Anti-A sensitization occurs when an individual with type O blood is exposed to A or AB blood, triggering the production of anti-A antibodies. In pregnancy, this exposure may happen if the fetus has A or AB blood type, and fetal-maternal blood mixing occurs, leading the mother's immune system to produce antibodies that may cross the placenta and affect the fetus.

Risk Factors

  • Previous pregnancy with an A or AB blood type fetus
  • Blood transfusion with A or AB blood
  • Abdominal trauma during pregnancy
  • Invasive prenatal procedures (e.g., chorionic villus sampling)
  • Prior miscarriage or ectopic pregnancy involving an A or AB blood type fetus

Symptoms

  • Often asymptomatic in the mother
  • Fetal anemia, jaundice, or hydrops fetalis in severe cases
  • Elevated bilirubin levels in the newborn (if born)

Diagnosis

Blood typing and antibody screening to detect anti-A antibodies. Doppler ultrasound to assess fetal blood flow and anemia. Amniocentesis or cordocentesis may be used to evaluate fetal blood status in severe cases.

Treatment Options

  • Close monitoring of maternal antibody levels and fetal well-being
  • Intrauterine transfusions if fetal anemia is severe
  • Early delivery planning if complications arise
  • Postnatal care for the newborn, including phototherapy or exchange transfusion

Prognosis and Follow-Up

With proper monitoring and intervention, outcomes for the fetus can be favorable.
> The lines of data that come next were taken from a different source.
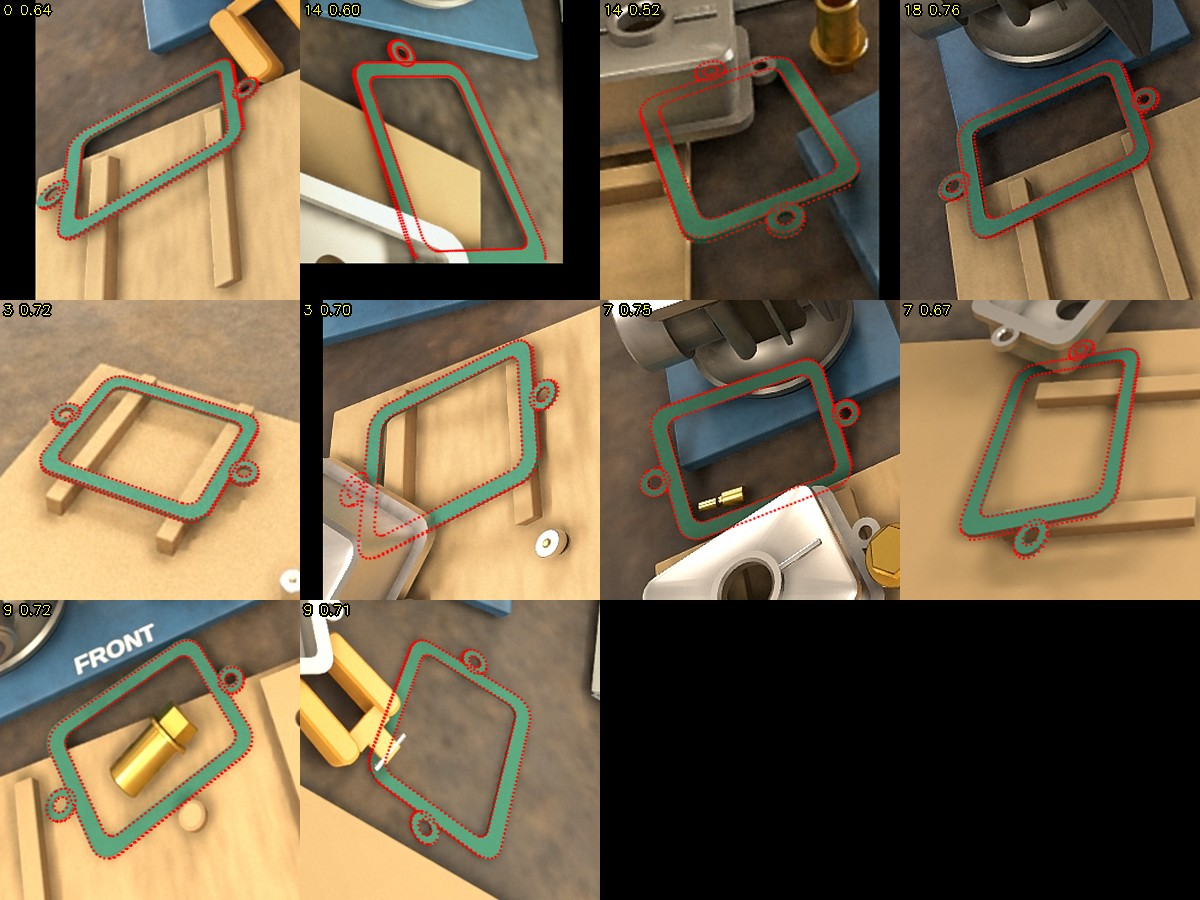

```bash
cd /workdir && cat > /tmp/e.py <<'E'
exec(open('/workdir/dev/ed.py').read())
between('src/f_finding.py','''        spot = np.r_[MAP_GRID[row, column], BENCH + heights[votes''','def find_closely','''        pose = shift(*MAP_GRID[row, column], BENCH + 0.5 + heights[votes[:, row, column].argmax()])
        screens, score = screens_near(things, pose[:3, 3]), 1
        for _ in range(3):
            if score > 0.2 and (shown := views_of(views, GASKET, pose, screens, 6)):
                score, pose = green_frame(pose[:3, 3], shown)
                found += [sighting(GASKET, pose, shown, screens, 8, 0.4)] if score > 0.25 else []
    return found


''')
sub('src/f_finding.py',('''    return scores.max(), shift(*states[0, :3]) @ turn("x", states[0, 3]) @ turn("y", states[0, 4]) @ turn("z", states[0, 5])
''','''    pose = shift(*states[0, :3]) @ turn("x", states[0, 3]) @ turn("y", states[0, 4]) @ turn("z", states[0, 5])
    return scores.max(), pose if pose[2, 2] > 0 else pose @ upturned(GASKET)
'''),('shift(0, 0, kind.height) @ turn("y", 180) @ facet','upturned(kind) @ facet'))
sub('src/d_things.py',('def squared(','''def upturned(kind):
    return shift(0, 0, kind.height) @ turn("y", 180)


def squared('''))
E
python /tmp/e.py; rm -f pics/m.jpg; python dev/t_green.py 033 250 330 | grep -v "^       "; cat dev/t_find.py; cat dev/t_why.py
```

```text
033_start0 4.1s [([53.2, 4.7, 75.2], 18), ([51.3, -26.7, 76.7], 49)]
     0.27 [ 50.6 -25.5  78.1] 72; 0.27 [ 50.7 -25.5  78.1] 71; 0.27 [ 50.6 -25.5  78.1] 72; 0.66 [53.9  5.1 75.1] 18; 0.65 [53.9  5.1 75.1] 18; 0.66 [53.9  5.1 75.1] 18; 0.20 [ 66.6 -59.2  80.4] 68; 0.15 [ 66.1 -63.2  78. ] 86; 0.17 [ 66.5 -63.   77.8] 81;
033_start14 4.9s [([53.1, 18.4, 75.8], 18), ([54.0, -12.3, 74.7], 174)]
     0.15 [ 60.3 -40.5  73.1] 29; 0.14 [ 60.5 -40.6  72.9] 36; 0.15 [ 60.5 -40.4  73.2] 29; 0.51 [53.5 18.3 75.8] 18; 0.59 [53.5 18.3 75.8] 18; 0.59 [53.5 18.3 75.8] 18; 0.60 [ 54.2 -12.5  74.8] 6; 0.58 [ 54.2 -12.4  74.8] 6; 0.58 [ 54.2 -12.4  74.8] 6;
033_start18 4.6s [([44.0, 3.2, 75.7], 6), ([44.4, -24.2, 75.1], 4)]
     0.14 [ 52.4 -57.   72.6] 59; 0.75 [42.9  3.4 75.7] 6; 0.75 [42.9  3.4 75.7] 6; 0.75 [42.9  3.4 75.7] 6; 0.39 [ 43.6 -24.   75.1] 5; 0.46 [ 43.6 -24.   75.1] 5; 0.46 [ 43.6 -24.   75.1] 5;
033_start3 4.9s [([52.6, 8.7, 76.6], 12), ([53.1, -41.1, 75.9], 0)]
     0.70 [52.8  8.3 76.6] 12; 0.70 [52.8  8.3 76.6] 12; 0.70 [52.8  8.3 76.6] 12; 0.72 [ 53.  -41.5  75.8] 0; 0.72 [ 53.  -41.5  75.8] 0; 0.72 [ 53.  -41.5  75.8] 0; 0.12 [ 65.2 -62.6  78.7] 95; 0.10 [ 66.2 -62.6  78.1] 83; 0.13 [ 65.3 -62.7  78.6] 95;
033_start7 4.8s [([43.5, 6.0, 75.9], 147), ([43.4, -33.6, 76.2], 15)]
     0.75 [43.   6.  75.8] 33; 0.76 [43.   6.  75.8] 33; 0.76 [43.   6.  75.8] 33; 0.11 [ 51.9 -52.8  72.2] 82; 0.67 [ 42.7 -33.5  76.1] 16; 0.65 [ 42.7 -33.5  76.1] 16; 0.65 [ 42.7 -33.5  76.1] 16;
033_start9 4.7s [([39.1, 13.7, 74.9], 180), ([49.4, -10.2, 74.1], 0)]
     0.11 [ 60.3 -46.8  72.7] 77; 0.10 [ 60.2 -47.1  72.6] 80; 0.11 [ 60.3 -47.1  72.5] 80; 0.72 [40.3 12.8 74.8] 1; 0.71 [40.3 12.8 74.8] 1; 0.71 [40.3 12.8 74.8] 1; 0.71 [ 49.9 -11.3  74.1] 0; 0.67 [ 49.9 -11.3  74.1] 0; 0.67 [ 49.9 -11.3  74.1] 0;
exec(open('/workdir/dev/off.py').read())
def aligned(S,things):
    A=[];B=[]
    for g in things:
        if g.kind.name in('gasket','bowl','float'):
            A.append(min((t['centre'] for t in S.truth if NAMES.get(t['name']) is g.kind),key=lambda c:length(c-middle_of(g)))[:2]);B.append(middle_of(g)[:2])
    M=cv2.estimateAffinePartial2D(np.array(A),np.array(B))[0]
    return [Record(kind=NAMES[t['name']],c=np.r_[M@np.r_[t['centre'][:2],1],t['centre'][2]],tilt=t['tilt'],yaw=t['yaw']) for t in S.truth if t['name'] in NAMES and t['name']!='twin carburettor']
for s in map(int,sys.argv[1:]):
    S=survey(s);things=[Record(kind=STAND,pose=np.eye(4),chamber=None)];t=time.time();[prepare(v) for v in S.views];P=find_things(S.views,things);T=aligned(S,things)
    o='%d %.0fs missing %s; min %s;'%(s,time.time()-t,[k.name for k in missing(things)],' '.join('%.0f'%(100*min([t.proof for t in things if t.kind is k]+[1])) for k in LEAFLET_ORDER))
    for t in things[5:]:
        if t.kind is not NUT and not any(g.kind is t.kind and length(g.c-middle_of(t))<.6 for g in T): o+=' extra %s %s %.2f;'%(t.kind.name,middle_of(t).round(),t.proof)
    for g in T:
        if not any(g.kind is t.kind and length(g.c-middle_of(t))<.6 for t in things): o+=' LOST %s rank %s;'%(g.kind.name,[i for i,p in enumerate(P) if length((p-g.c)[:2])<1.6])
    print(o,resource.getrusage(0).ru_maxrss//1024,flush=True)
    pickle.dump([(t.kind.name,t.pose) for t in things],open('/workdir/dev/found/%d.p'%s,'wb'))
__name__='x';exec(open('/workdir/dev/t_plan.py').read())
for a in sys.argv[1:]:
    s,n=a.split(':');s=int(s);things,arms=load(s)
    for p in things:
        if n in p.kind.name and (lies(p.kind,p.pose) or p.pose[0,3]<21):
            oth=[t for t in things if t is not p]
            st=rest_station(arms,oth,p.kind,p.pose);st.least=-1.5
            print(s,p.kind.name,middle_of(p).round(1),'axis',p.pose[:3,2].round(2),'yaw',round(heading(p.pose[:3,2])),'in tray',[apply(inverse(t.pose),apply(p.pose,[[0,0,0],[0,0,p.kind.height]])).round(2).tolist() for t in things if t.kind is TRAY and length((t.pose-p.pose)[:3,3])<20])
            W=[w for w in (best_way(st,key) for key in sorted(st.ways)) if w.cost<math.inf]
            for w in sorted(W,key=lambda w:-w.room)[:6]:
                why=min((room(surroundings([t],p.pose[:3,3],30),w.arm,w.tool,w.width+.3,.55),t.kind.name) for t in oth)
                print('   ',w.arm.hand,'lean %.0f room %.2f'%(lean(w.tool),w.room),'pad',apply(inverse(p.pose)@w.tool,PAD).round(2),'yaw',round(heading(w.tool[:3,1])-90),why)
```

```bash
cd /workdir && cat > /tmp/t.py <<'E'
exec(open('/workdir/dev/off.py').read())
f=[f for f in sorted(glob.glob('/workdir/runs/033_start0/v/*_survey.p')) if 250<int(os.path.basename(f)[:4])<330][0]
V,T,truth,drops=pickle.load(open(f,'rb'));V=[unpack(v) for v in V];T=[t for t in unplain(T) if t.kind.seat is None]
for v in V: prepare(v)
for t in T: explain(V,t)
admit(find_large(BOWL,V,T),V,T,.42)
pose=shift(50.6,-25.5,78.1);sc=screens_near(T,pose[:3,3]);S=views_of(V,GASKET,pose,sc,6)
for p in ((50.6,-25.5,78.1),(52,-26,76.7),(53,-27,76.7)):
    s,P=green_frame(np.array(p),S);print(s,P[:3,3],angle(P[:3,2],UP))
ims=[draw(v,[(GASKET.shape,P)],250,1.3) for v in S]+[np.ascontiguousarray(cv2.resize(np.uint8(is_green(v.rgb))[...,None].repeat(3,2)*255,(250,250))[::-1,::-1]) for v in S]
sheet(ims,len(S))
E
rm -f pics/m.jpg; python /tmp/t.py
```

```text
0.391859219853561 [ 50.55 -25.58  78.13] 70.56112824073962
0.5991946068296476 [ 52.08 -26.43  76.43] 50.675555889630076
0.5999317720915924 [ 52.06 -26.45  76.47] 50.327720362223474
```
Follow-up includes tracking antibody levels and fetal growth, with delivery timing adjusted based on clinical status.

Complications

  • Severe fetal anemia
  • Hydrops fetalis (fluid accumulation in fetal tissues)
  • Kernicterus (brain damage from bilirubin buildup)
  • Increased risk of preterm birth

Lifestyle & Prevention

  • Avoid unnecessary invasive procedures during pregnancy
  • Prompt treatment of abdominal trauma
  • Blood typing and antibody screening in early pregnancy
  • Consultation with a maternal-fetal medicine specialist

When to Seek Professional Help

Seek immediate care if experiencing abdominal pain, bleeding, or reduced fetal movement. Regular prenatal visits are essential for monitoring.

Tips for Medical Coders

Document the specific fetus affected (other than the first) and the trimester of care. Ensure clinical notes support the need for specialized monitoring or intervention related to anti-A sensitization in a multiple pregnancy.